To defenders of the power and concentration of Franco Baresi and Paolo Maldini this was second nature, but Milan’s three magnificent Dutchmen Ruud Gullit, Frank Rijkaard and Marco van Basten readily bought into the philosophy.

Talent plus work ethic was also the mantra of Johan Cruyff, and through him, of the Barcelona players who under Cruyff’s disciple Pep Guardiola made their own rule that if they lost the ball they had seven seconds to win it back.

The pressing game has many forms. Right now, Guardiola has a breathtaking way of coping with the strain of such relentless physical (and mental) stress. Pep has made seven changes for some Manchester City games, keeping his squad refreshed as they built up a record sequence of wins heading into the business end of the season.

He does this because, the season after City’s phenomenal 100-point title win in 2017-18, the toll on players obliged to run through not only three English competitions but also the Champions League and then the World Cup reaped a physical toll as ruinous as the one Liverpool are suffering now. They still managed a domestic treble but things caught up with them last season, as they looked tired and uninspired in chasing Klopp’s title-winners.



So Guardiola, with the sheikh’s backing at City, built such reserves of talent that he can rest his stars, whether they like it or not. His training regimen, even with trusted lieutenants to oversee the sessions and with medical experts watching over every muscle, must be the eighth wonder of the football world.

Klopp beat Pep last season, just as he beat the financial blunderbuss of Bayern München with far fewer resources at Borussia Dortmund. The Klopp presse, first carried out with the smaller club Mainz, was what we see at Liverpool today — the personal charisma of the coach harnessing the power, the almost craven desire of the crowd, to make his players run until they drop, and then run some more.

Klopp then was the go-between, using the passion of the Yellow Wall of Dortmund’s 80,000-strong home crowd, and the players he persuaded to run through brick walls to beat the mighty Bavarians for back-to-back Bundesliga titles in 2010-11 and 2011-12.

He walked away when it unravelled hurtfully the following season. Not only had Bayern prized away Klopp’s playmaker Mario Götze and the extraordinary striker Robert Lewandowski (for nothing in Lewandowski’s case, waiting out his contract and making him a financial offer he could not refuse), they have the omnipotent wealth that proves irresistible to German rising stars.

Klopp had beaten them for a couple of seasons, by an amalgamation of aspiration and emotional appeal. Liverpool’s American owners, venture capitalists from Boston, recognised that power between the desire of the fans who at Anfield are said to suck the ball into the opponents’ net and the man in charge.

Credit Fenway Sports Group, owners of the Boston Red Sox and now of Liverpool FC, with spotting that Jürgen Norbert Klopp could be the reincarnation on Merseyside of Shankly.

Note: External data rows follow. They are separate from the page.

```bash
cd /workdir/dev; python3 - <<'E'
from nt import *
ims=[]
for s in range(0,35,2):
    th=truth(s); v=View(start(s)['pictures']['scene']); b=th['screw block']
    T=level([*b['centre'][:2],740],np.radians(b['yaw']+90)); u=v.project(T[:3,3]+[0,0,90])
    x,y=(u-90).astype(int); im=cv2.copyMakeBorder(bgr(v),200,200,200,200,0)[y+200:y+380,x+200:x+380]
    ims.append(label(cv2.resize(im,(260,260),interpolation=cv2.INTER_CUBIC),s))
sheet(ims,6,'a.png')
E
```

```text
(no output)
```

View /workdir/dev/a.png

There is so much bull written and repeated about Fenway’s employment of analysts to chart and break sport down into fragmented statistics beyond that of others in the game. It is nonsense because you can bet your bottom dollar that Pep and others have as much analysis as they can absorb without choking on it.

What Liverpool found is what Shankly uncovered: That the pulse of a club like Liverpool, like Dortmund, is the special relationship between “working class” communities and incredibly rich star players.

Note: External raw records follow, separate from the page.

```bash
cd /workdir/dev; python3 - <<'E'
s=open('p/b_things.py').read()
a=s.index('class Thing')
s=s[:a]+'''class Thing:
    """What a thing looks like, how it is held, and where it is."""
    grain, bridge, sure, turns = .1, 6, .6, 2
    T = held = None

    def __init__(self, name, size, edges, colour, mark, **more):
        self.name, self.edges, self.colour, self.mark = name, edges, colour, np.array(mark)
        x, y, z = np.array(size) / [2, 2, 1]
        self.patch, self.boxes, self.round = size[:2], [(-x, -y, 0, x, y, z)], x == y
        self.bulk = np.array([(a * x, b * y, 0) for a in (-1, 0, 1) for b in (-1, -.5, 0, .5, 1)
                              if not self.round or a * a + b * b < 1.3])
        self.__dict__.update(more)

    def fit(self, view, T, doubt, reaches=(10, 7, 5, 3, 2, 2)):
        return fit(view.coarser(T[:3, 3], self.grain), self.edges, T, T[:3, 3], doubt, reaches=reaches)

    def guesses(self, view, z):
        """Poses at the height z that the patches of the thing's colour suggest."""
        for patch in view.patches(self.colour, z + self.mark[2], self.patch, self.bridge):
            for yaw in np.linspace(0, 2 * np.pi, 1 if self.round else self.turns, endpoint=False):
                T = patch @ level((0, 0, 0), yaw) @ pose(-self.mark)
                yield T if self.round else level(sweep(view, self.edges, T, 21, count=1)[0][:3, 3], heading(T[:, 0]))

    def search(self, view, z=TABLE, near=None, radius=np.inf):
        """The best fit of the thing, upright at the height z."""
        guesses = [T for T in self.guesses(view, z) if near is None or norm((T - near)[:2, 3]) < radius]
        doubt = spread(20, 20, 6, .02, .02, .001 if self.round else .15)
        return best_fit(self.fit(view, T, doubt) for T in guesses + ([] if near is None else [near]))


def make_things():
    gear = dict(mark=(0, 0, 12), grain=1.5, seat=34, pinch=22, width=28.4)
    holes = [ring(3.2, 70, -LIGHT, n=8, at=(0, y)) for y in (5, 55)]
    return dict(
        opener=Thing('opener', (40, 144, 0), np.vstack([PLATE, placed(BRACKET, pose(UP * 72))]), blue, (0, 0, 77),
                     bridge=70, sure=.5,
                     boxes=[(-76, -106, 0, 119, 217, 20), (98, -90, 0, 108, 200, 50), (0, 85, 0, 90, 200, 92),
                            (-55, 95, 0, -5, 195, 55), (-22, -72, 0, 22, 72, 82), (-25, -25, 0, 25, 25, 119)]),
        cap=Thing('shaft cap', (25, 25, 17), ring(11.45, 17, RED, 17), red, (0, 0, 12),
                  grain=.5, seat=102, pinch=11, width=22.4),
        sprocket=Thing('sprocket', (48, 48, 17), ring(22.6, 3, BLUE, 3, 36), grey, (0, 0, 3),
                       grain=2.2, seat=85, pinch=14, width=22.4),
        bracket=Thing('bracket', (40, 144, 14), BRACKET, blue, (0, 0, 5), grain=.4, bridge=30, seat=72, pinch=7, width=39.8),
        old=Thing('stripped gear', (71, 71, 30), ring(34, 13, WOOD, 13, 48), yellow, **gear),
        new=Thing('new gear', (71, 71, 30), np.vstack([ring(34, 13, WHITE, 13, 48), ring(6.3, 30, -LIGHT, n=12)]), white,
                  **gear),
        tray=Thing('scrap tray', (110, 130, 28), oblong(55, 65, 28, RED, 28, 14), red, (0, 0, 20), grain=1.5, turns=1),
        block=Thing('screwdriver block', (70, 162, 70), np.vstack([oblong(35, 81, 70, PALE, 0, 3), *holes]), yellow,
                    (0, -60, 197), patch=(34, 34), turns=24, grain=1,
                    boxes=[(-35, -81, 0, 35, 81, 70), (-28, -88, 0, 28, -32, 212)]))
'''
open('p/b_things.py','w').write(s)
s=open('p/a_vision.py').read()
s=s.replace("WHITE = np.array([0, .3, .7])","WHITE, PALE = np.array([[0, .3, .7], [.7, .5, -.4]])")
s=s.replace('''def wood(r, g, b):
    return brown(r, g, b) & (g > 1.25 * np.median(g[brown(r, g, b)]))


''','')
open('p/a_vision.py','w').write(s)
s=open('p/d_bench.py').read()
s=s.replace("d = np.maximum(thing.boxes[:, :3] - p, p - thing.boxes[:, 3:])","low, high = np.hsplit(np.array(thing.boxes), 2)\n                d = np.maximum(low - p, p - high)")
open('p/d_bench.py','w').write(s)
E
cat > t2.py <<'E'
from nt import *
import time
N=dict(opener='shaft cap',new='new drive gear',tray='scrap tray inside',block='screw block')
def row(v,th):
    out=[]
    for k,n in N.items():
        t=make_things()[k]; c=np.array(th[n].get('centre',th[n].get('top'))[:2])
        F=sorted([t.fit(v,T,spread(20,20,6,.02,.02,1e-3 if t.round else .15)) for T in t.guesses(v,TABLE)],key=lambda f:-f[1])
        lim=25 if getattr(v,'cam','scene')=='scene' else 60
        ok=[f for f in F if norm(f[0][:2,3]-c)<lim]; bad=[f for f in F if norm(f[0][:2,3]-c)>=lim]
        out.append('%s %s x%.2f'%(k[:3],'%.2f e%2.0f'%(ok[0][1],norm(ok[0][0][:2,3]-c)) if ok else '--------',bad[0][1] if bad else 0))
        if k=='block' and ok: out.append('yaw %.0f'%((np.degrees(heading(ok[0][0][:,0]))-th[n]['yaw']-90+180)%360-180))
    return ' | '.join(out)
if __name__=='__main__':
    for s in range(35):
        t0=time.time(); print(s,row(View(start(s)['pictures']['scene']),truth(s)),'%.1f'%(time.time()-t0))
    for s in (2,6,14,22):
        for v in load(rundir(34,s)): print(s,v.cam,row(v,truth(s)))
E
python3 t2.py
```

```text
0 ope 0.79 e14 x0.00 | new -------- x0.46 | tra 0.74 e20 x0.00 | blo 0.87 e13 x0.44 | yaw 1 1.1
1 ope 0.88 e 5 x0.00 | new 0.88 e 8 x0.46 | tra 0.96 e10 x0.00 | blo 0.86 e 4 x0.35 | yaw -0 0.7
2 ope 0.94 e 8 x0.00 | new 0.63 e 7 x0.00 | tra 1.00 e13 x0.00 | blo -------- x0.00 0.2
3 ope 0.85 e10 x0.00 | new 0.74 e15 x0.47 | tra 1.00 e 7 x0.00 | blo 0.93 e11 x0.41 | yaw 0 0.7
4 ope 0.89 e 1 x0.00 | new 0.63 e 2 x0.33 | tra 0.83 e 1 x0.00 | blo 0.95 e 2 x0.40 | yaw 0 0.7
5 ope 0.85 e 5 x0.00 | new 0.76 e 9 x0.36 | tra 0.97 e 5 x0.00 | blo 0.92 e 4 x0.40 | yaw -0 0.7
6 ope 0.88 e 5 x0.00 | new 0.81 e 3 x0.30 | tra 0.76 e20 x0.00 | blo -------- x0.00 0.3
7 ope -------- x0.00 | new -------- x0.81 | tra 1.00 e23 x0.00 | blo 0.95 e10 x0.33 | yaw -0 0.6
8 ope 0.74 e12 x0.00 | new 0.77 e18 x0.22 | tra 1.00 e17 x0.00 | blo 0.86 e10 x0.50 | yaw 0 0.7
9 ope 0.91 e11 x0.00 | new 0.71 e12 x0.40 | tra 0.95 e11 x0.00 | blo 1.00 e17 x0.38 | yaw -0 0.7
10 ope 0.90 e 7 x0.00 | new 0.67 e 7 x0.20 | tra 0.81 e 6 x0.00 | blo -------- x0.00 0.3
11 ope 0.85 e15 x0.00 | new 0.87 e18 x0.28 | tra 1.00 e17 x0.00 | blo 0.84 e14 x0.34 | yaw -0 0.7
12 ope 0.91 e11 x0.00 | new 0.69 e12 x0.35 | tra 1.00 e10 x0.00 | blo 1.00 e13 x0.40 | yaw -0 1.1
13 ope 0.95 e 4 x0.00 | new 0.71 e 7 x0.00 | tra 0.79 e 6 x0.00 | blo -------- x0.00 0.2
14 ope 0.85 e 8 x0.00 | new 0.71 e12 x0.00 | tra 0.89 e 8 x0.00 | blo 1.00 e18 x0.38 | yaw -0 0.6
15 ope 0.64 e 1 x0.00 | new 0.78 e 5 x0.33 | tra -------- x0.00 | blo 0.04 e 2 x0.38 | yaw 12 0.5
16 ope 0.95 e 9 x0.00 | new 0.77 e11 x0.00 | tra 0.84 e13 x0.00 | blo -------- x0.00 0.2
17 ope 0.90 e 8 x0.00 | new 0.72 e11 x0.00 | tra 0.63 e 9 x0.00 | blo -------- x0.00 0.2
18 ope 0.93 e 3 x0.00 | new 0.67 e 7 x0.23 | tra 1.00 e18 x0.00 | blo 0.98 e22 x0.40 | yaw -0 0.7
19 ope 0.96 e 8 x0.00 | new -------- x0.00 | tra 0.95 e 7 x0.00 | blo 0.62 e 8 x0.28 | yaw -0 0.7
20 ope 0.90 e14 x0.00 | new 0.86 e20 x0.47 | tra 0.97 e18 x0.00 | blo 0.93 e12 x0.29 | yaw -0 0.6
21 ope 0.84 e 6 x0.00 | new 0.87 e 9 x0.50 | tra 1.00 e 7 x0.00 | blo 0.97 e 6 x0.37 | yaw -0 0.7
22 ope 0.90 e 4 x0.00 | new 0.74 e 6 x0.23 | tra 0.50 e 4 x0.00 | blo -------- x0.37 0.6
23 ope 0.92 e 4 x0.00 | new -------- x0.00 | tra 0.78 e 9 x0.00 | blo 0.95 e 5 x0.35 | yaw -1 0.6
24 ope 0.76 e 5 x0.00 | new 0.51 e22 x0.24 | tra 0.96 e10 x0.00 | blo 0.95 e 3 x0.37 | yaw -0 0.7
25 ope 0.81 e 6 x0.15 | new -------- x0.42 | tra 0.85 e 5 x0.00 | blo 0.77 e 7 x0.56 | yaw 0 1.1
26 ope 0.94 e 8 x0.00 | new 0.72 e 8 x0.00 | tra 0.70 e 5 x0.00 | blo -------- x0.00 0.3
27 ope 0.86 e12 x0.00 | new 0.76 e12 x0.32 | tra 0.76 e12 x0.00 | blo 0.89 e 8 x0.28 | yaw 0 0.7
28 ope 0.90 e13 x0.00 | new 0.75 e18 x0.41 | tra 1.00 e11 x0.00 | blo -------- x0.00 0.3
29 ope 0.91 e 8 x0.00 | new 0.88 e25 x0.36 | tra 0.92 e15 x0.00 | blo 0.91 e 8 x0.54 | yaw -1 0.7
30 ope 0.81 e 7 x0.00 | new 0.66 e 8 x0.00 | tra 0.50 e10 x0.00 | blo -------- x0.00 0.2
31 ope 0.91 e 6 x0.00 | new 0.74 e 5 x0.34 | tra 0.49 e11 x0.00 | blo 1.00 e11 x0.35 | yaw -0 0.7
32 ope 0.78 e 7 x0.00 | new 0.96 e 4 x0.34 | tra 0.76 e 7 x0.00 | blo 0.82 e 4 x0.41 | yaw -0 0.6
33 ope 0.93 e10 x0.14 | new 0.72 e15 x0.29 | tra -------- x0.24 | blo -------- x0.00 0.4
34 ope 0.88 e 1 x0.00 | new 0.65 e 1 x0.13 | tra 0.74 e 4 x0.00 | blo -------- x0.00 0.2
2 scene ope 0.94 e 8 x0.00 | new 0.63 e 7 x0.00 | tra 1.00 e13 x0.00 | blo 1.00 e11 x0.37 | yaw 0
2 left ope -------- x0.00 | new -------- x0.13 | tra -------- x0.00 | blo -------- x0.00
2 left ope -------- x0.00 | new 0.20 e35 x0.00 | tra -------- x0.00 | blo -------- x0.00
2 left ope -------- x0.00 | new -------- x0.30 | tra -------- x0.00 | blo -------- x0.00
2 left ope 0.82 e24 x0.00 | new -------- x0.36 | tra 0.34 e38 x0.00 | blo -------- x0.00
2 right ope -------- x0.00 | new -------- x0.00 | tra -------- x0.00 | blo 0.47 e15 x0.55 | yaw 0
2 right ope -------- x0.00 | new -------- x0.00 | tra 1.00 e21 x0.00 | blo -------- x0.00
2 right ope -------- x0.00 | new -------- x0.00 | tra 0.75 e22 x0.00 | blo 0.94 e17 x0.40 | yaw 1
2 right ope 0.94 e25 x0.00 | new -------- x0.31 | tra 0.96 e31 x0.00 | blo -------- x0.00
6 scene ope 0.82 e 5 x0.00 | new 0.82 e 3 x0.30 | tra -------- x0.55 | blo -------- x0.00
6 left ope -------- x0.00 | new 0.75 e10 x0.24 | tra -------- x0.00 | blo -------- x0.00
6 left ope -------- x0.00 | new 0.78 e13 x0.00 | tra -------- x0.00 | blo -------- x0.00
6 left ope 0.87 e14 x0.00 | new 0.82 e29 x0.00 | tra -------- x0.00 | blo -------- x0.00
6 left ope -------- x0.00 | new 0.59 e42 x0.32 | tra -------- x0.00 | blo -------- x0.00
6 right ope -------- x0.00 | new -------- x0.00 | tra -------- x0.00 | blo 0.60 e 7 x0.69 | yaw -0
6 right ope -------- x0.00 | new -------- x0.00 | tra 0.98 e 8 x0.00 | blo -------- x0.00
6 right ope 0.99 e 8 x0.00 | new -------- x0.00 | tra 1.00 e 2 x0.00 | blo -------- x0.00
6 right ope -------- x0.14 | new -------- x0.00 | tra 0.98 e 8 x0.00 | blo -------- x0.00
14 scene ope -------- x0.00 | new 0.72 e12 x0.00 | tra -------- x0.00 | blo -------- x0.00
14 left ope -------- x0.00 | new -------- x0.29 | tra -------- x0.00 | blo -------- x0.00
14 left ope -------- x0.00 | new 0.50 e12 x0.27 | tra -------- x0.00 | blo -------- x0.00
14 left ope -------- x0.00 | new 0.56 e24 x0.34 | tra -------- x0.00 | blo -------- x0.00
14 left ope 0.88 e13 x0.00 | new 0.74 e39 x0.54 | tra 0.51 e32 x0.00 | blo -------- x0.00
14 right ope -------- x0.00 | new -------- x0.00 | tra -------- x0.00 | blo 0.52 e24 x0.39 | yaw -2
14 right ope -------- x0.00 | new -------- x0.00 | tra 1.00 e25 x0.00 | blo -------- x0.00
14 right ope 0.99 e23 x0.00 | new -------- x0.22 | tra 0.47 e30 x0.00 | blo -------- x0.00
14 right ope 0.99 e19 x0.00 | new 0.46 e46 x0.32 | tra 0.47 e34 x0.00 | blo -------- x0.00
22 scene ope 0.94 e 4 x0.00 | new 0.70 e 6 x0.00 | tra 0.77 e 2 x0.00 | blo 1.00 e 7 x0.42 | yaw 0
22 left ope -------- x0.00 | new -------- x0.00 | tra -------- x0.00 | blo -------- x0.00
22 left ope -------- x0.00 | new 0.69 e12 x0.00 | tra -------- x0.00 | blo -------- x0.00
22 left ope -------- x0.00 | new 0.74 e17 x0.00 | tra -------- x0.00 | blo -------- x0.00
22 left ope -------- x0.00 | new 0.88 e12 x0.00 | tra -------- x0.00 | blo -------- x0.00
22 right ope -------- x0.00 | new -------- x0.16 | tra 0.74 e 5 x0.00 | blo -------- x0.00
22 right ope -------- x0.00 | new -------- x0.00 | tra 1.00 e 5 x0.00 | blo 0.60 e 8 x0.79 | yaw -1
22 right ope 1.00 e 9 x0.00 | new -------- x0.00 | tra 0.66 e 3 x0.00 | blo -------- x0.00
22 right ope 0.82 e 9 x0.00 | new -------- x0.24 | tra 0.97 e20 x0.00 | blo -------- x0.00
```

Klopp knows no other way than his gegenpresse. He was a workaholic player, a giant of a man who knew he had to make up in effort what he lacked in quality. If he could imbue that into genuinely talented players, and sustain it, he could raise Dortmund and now Liverpool to the place where billionaire owners feast.

He has made Jordan Henderson and Sadio Mané and Mo Salah winners. But there is a breaking point. Players are human, and Liverpool’s injuries mirror what happened in Dortmund when nine first-team players – among them Mats Hummels and Ilkay Gundogan – simply broke down under the repetitive stress of pushing to their limits game after game after game.

Klopp’s own breaking point, incidentally, appears to be seven years. He left Mainz after seven years and 269 games. He departed Dortmund after seven years and 318 games. He will have been at Liverpool six years this October, and 307 games so far.